Currently listening:
Phobia
By Breaking Benjamin
Release date: 2006-08-08
Thursday, April 03, 2008 

Current mood:  stressed
This week saw a few red-letter moments in history: a Pizza Hut driver in Des Moines shoots a guy trying to rob him; a 12-year-old boy sees his mother getting attacked and knifes the guy (to death). I’m sure there are more, but I want to focus on these.

It looks to me like someone came to his senses. Maybe it was the kid, maybe it was the driver, I don’t know. Maybe I don’t care. I’m looking around me and seeing that people making more money than either of these guys is looking for an excuse to waste a bunch of time calling their actions into some kind of question. And since it’s slightly harder, we’ll start with the Pizza Hut driver.
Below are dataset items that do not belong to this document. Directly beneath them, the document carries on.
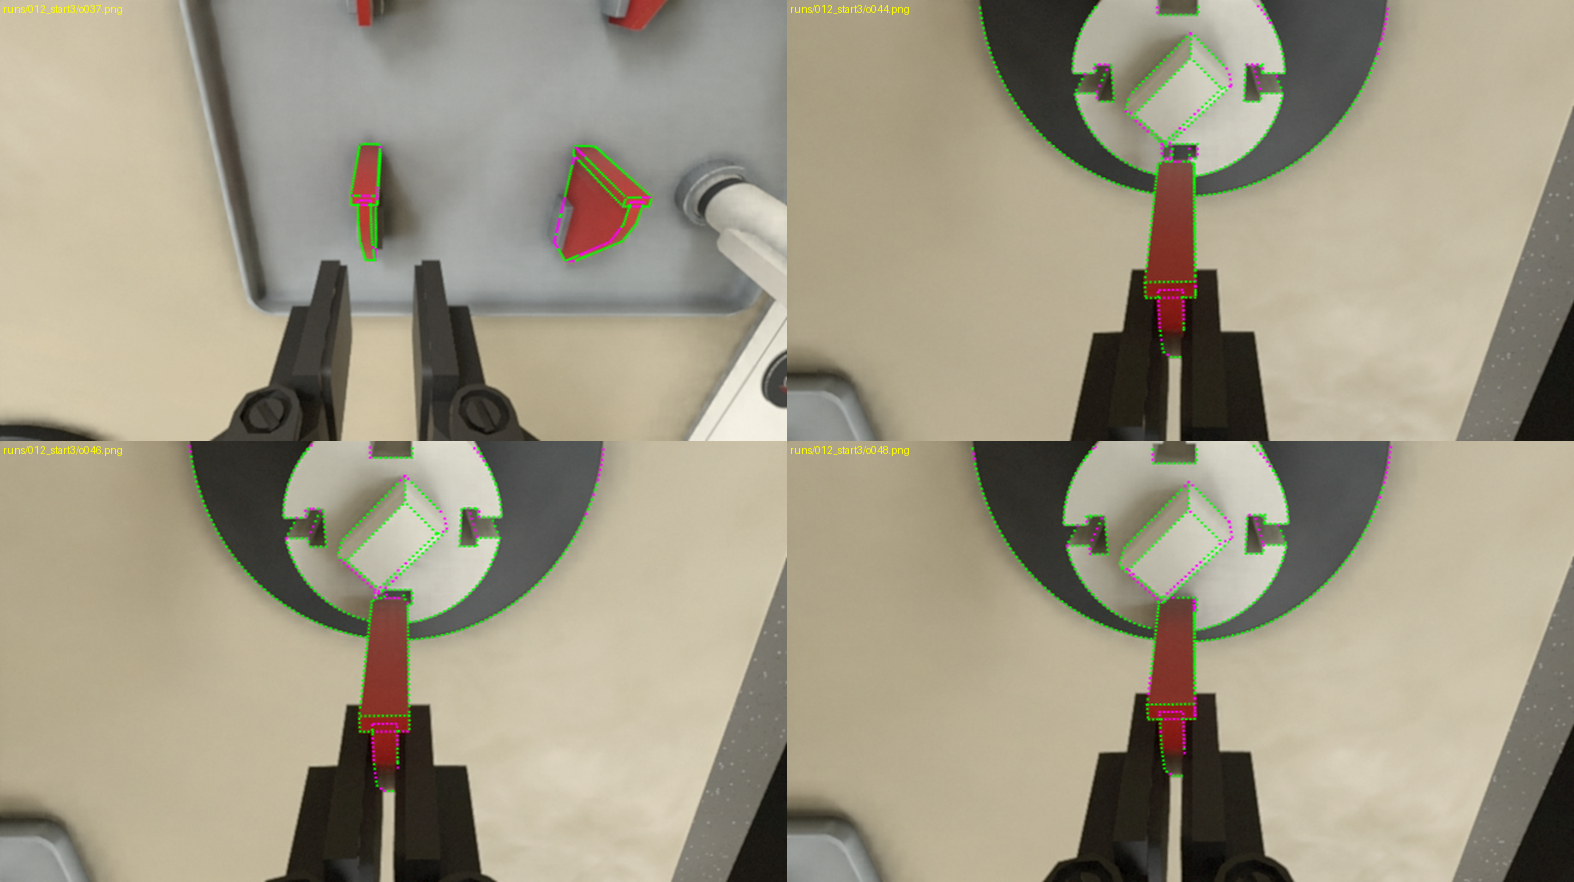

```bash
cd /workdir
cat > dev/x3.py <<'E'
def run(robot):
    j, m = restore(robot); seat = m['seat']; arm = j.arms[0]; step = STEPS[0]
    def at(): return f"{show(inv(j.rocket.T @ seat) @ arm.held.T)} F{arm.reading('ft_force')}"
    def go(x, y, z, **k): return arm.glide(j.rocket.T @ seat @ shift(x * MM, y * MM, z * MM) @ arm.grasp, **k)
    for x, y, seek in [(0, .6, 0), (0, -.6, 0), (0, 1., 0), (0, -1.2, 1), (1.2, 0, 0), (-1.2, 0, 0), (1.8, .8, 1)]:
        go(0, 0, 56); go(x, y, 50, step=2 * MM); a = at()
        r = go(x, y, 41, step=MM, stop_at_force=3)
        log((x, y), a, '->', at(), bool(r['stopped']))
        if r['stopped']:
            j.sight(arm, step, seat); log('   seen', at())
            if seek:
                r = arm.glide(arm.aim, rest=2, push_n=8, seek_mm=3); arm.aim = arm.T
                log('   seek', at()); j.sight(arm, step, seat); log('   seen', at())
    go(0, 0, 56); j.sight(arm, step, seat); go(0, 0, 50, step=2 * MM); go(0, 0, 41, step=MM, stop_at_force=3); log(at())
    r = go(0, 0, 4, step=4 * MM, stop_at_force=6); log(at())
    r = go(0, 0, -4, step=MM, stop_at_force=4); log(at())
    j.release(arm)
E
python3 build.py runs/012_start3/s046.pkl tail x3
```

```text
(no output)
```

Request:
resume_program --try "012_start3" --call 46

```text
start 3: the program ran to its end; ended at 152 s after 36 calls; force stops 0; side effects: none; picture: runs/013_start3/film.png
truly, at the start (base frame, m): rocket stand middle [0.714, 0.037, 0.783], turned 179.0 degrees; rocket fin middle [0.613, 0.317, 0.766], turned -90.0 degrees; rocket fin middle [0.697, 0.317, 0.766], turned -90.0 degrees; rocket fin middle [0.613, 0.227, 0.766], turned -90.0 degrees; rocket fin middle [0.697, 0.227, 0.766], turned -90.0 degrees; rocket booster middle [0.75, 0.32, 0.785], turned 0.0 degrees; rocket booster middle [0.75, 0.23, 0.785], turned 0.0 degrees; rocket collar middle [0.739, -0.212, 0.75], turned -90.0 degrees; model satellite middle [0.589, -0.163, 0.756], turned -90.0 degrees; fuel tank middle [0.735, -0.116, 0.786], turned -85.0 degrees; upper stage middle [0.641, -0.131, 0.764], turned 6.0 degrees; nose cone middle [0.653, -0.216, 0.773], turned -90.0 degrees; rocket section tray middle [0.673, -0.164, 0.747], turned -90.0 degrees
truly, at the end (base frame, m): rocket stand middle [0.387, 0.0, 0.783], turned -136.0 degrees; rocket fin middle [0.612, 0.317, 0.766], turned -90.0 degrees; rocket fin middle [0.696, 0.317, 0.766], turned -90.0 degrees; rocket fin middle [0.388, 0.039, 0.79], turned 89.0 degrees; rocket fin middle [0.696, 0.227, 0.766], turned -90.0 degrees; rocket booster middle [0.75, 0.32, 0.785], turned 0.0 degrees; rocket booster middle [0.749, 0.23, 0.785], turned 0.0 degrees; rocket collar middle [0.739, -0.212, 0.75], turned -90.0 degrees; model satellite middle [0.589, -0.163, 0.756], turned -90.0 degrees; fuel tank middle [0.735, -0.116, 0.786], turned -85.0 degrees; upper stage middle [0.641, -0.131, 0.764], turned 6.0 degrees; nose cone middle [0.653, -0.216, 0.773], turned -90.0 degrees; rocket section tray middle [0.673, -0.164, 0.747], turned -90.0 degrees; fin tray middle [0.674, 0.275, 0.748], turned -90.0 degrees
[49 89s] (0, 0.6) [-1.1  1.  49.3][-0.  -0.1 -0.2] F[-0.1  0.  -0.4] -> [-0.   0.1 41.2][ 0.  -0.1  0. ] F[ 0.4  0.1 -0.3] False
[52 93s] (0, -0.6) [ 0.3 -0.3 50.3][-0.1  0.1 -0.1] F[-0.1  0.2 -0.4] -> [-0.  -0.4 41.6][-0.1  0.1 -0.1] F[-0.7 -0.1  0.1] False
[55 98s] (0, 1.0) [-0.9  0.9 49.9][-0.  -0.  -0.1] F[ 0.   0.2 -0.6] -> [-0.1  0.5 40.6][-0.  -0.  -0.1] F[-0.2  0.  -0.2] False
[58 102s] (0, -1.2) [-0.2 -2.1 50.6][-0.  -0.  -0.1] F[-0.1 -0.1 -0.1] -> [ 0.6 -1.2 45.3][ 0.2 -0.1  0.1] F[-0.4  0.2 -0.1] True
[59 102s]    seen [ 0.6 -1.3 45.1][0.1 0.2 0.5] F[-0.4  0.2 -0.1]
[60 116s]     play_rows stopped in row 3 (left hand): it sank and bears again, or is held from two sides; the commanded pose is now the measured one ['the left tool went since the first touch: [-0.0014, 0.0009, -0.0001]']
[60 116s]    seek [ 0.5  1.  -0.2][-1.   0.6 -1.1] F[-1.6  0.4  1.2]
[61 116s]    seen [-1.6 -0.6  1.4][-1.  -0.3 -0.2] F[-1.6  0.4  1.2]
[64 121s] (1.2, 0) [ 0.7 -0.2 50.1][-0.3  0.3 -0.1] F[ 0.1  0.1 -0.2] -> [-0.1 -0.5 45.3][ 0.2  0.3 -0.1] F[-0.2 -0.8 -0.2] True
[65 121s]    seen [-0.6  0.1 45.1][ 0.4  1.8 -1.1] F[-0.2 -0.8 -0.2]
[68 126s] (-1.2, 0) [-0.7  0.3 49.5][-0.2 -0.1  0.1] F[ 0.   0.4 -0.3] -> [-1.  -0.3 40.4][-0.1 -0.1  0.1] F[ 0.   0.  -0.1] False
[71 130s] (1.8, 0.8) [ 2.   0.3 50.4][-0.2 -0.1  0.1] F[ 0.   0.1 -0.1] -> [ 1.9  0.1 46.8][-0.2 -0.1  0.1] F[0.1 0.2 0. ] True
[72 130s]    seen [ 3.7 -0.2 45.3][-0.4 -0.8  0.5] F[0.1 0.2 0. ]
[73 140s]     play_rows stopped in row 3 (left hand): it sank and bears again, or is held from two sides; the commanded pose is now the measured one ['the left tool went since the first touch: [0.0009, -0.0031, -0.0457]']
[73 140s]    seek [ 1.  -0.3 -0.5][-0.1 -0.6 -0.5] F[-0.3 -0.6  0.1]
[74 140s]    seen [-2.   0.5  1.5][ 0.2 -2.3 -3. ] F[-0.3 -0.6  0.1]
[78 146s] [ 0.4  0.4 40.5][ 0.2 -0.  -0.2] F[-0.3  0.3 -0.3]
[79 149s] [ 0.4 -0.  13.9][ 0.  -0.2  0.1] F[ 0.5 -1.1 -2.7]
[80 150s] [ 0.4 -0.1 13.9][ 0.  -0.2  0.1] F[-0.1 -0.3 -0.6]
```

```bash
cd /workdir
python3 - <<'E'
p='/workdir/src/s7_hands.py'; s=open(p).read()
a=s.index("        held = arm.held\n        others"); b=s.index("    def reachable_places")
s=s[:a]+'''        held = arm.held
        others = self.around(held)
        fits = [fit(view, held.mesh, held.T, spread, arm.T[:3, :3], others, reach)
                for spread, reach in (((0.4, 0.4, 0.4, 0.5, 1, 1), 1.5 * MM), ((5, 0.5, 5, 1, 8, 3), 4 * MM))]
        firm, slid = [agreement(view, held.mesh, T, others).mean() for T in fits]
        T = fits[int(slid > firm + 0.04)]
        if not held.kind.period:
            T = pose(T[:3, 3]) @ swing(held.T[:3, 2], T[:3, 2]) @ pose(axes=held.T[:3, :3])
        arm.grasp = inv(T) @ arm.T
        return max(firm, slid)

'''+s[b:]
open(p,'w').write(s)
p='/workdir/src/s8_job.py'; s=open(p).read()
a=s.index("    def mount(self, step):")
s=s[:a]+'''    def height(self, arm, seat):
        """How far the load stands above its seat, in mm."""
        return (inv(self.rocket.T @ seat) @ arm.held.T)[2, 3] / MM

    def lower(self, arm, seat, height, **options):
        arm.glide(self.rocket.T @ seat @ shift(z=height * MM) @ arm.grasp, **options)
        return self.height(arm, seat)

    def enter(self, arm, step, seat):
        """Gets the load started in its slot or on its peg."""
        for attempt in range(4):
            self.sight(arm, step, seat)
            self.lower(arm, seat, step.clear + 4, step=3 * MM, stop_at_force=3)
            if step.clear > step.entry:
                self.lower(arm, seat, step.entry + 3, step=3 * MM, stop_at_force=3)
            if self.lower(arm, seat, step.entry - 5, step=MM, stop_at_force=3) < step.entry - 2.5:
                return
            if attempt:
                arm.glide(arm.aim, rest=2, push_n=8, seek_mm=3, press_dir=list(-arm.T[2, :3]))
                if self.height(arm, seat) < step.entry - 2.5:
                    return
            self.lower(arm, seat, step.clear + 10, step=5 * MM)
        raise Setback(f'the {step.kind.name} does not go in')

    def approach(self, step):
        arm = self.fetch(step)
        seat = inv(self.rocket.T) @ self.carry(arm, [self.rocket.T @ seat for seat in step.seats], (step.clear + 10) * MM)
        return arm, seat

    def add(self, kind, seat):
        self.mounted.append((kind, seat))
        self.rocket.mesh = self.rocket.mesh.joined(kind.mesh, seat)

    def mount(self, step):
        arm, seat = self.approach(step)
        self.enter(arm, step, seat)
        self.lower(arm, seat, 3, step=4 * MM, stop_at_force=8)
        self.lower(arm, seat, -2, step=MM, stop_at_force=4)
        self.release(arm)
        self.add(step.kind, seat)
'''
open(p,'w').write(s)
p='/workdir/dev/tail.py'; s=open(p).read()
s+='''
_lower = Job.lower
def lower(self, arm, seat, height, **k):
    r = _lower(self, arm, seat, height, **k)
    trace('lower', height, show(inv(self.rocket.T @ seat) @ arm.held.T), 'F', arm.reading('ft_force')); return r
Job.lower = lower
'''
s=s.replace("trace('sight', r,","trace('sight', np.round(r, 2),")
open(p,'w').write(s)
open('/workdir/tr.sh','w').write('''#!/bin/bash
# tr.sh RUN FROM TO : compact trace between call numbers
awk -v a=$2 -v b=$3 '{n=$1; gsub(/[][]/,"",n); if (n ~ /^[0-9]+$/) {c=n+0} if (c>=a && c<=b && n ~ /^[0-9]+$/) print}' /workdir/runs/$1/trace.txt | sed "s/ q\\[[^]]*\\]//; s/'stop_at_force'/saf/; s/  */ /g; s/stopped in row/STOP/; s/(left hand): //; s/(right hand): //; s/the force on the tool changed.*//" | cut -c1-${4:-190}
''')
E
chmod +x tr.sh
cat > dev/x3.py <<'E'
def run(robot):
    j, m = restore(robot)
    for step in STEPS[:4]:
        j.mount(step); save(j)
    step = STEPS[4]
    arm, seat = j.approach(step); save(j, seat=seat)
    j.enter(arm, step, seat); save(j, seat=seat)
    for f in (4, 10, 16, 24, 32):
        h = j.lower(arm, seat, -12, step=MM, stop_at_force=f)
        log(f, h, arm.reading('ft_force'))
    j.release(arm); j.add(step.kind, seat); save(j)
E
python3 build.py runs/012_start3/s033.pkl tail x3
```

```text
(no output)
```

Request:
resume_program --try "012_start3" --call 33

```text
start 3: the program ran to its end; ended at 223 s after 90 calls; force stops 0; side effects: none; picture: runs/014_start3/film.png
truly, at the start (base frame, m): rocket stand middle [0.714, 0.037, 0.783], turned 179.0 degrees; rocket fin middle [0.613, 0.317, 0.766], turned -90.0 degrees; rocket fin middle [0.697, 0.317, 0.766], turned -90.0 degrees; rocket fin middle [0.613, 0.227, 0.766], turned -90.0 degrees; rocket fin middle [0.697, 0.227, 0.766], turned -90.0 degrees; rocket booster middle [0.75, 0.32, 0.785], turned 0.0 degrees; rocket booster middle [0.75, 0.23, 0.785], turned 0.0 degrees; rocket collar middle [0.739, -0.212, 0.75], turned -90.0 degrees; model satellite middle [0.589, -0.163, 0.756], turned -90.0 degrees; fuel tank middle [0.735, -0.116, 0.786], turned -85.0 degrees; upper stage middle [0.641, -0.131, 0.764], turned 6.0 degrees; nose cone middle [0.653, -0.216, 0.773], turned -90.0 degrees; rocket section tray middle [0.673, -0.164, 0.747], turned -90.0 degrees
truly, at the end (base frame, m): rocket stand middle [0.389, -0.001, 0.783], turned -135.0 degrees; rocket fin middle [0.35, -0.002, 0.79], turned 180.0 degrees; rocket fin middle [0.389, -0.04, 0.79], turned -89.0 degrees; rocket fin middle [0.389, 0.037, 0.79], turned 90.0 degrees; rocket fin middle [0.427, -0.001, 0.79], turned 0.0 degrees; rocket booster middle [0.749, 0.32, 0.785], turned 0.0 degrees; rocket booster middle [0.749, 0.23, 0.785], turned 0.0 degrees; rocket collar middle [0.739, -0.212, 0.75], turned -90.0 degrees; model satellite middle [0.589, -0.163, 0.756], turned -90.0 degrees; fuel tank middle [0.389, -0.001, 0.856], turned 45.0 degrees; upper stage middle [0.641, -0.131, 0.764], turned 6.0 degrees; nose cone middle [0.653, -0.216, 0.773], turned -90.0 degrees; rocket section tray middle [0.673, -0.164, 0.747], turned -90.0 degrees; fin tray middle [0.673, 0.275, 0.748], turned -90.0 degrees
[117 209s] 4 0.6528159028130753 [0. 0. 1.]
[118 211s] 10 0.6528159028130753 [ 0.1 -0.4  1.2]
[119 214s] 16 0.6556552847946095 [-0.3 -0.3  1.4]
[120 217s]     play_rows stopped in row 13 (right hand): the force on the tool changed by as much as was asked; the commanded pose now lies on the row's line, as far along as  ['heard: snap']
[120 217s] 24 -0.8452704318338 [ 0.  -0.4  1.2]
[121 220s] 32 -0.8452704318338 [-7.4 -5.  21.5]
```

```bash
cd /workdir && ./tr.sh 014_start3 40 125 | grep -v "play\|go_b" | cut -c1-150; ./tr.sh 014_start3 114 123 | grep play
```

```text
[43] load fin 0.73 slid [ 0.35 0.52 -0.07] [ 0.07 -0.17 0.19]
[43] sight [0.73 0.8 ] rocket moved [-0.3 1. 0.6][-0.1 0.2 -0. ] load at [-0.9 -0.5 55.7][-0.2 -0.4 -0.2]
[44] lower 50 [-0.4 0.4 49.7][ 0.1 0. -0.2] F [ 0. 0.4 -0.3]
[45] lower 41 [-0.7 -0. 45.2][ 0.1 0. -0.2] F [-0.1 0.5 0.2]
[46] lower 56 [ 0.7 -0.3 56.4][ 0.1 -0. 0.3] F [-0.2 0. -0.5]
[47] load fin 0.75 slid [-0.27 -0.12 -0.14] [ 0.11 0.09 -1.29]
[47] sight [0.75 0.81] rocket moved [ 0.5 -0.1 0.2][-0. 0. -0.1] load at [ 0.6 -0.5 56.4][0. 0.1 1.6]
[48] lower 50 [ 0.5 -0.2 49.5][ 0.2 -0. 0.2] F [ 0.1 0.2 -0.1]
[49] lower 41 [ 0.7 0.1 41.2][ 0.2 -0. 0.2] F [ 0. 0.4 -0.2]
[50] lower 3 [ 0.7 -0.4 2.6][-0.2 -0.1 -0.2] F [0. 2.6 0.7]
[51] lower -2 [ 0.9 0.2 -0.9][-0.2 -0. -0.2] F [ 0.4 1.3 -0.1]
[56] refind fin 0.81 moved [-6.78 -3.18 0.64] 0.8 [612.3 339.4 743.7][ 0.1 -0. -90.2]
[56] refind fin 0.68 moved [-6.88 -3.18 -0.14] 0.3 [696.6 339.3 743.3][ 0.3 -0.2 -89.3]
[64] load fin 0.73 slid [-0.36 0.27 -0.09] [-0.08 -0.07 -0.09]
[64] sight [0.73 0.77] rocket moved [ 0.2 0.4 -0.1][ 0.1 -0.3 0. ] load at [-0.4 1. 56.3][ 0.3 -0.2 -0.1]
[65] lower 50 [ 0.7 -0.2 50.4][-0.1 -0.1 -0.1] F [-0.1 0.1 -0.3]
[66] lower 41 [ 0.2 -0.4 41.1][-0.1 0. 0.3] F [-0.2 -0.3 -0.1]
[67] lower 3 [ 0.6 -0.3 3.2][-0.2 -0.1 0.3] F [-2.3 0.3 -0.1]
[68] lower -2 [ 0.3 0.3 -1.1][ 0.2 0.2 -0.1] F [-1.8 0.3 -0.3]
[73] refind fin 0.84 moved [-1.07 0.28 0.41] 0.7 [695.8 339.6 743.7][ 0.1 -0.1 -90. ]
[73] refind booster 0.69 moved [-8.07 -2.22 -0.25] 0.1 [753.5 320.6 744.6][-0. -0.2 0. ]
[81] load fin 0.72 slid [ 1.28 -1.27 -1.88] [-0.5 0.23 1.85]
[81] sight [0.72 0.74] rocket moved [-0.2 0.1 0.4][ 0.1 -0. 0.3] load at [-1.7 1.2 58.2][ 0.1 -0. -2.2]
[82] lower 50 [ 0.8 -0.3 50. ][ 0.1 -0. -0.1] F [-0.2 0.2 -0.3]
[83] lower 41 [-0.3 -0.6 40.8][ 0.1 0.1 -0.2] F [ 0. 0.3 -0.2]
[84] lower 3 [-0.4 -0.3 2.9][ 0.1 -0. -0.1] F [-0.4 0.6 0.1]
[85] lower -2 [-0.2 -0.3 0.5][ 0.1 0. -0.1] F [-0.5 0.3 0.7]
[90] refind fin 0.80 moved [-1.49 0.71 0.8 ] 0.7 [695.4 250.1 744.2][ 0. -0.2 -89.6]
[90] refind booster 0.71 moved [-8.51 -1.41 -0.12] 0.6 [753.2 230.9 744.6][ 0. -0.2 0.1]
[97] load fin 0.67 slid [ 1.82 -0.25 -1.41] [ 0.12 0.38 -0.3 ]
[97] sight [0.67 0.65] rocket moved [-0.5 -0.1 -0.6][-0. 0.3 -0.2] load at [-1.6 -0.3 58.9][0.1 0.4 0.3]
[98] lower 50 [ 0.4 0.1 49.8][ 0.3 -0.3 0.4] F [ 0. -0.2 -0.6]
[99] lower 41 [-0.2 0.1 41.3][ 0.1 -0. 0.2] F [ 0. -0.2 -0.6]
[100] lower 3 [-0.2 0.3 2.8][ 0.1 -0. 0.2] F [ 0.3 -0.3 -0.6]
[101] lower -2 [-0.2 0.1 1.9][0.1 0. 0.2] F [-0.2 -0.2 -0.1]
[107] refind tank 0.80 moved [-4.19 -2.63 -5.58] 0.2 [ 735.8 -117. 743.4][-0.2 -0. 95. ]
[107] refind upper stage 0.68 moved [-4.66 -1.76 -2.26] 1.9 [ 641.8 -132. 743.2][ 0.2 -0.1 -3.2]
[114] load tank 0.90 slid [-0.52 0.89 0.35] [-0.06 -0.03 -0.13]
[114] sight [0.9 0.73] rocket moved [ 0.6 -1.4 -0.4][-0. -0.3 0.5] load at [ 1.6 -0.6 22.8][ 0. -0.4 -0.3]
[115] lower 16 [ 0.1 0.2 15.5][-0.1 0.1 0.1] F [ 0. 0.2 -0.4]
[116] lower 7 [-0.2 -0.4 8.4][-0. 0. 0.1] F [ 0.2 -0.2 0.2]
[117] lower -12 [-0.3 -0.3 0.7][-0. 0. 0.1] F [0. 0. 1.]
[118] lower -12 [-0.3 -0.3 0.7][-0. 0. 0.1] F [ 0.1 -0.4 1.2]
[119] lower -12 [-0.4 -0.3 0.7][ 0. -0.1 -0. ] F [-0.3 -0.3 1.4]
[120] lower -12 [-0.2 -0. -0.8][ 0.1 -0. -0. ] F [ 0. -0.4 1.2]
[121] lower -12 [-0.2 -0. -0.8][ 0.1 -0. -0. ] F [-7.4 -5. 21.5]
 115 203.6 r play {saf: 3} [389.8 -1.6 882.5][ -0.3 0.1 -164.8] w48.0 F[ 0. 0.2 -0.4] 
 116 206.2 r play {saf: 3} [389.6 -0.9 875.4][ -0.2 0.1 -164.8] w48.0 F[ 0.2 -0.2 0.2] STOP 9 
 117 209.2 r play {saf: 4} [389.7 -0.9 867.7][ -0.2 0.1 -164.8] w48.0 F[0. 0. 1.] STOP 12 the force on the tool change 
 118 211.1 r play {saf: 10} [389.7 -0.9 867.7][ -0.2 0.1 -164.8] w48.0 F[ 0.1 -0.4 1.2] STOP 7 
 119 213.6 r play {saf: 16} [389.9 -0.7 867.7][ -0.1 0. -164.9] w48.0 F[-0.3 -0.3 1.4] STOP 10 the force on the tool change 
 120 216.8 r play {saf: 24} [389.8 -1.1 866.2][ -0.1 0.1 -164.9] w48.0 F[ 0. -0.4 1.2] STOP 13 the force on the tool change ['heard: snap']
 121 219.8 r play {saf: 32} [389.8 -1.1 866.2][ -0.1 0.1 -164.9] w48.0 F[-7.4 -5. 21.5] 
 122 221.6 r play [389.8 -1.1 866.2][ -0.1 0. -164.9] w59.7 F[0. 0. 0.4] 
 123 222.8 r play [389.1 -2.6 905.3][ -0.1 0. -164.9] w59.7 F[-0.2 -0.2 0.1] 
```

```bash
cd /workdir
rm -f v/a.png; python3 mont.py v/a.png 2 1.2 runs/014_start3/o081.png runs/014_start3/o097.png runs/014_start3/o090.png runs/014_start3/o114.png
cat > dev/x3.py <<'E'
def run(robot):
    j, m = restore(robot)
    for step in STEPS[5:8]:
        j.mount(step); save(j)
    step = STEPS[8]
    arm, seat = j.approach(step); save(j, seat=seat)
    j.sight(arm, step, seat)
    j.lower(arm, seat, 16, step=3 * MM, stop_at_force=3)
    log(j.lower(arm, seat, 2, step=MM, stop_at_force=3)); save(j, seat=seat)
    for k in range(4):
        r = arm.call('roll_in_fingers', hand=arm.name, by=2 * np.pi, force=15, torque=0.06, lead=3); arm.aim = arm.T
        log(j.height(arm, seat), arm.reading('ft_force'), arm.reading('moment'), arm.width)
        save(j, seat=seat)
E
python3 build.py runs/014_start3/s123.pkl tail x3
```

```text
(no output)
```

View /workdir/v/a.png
At 38 years old, a man knows himself and what is right and wrong with him (if he’s paying attention). According to the papers, this driver passed a bunch of background checks and got a permit to carry a gun. And in the face of two robbers that thought they were Bonnie and Clyde, he responded to a threat of deadly force in kind. I’ve never been shot before, apart from a paintball that hit awfully close to home (and I didn’t put a lot into playing after that day), but those who have been shot have told me that it sucks, in ways I can’t even begin to imagine.

According to Wikipedia’s article entitled "Ballistic trauma," "As a rule, all gunshot wounds are medical emergencies which require immediate hospital treatment." These friends of mine ask me what it would take to get me to draw my weapon; the only answer I can give is "something pretty serious." There’s a reason for that. Guns are used to kill people. They are the equalizer of force that effectively ends all discussions, leaving no option but violence.

Some dumbasses would say these words in such a fashion as to indicate that violence is a bad thing. But some words Gordon Gekko* said bring the point into focus: "It’s not a question of enough, pal. It’s a Zero Sum game - somebody wins, somebody loses. Money itself isn’t lost or made, it’s simply transferred - from one perception to another. Like magic." A Zero Sum Game. Gunfights have a single lingering outcome, one with clear winners and clear losers (sometimes more than one apiece). Good, or bad, the consequences are the same. Die today or die of old age, having outrun a bullet, you’re going to die and you can’t stop it. Guns don’t change that much, save only the dates.

So let’s give a hand to you, delivery guy. Pizza Hut will probably fire you for violating their "give-them-what-they-want-
and-maybe-they’ll-go-away" policy (some would call that "pre-9/11 thinking"), but you’ve got your car, your gun, and your life. You are a celebrity job-seeker that still has a pulse. God bless you, and from one Iowan to another, "Our liberties we prize, and our rights we will maintain."

As for this boy from Maryland..."Fatti maschii, parole femine." Manly deeds, in Italian, womanly words. I think that this state motto does more to describe this young man than any number of words I could spill onto this blog. And local prosecutors say that he’s not guilty of murder. Like that’s any surprise! Anybody lays a hand on your mother, his life is forfeit; his only defense comes posthumously, when God’s deciding whether he’s bound for Heaven or Hell. Either way, I can’t equivocate on the subject of protection of family...and this young man has reaffirmed my hope for sons of mothers. My mom tells me I’m a "good son." I have no idea, I mean I actually have no idea.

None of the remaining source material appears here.